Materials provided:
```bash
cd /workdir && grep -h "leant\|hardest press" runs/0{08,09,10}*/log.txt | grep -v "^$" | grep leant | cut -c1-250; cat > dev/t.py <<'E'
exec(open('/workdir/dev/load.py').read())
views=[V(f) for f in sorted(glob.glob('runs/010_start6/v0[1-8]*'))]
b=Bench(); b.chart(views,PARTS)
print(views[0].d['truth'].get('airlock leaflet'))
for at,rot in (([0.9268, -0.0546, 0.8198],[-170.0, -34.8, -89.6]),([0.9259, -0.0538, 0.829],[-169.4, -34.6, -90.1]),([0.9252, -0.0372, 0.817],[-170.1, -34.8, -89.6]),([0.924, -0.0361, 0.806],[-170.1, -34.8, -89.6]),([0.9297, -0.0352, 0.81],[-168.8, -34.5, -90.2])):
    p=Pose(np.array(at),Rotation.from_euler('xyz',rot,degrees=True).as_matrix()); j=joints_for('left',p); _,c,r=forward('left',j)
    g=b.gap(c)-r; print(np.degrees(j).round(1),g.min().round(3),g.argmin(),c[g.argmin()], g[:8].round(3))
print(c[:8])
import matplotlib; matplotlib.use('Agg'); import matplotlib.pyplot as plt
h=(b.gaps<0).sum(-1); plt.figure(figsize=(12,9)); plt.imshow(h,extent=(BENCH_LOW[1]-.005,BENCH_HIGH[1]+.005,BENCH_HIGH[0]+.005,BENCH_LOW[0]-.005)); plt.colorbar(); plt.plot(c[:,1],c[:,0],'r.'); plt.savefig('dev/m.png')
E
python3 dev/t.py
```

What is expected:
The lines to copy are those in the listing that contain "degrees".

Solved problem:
    p=Pose(np.array(at),Rotation.from_euler('xyz',rot,degrees=True).as_matrix()); j=joints_for('left',p); _,c,r=forward('left',j)
    g=b.gap(c)-r; print(np.degrees(j).round(1),g.min().round(3),g.argmin(),c[g.argmin()], g[:8].round(3))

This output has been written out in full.